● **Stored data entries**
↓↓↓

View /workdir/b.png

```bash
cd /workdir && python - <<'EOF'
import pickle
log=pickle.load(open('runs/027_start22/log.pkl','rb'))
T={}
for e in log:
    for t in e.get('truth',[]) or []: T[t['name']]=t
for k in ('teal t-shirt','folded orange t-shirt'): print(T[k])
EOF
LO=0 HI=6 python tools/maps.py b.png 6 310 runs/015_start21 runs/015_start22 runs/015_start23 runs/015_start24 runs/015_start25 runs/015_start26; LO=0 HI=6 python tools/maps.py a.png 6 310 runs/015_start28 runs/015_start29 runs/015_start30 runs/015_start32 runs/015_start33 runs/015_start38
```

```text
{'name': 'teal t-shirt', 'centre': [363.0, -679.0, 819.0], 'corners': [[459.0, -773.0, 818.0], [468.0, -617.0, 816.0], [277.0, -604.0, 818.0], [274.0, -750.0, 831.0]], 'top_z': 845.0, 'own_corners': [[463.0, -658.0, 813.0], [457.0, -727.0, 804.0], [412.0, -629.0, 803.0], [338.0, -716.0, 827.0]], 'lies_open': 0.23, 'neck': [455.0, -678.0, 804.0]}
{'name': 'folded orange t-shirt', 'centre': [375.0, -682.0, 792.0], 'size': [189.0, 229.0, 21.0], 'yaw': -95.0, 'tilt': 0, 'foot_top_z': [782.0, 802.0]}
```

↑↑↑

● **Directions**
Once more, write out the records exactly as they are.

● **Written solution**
View /workdir/b.png

```bash
cd /workdir && python - <<'EOF'
import pickle
log=pickle.load(open('runs/027_start22/log.pkl','rb'))
T={}
for e in log:
    for t in e.get('truth',[]) or []: T[t['name']]=t
for k in ('teal t-shirt','folded orange t-shirt'): print(T[k])
EOF
LO=0 HI=6 python tools/maps.py b.png 6 310 runs/015_start21 runs/015_start22 runs/015_start23 runs/015_start24 runs/015_start25 runs/015_start26; LO=0 HI=6 python tools/maps.py a.png 6 310 runs/015_start28 runs/015_start29 runs/015_start30 runs/015_start32 runs/015_start33 runs/015_start38
```

```text
{'name': 'teal t-shirt', 'centre': [363.0, -679.0, 819.0], 'corners': [[459.0, -773.0, 818.0], [468.0, -617.0, 816.0], [277.0, -604.0, 818.0], [274.0, -750.0, 831.0]], 'top_z': 845.0, 'own_corners': [[463.0, -658.0, 813.0], [457.0, -727.0, 804.0], [412.0, -629.0, 803.0], [338.0, -716.0, 827.0]], 'lies_open': 0.23, 'neck': [455.0, -678.0, 804.0]}
{'name': 'folded orange t-shirt', 'centre': [375.0, -682.0, 792.0], 'size': [189.0, 229.0, 21.0], 'yaw': -95.0, 'tilt': 0, 'foot_top_z': [782.0, 802.0]}
```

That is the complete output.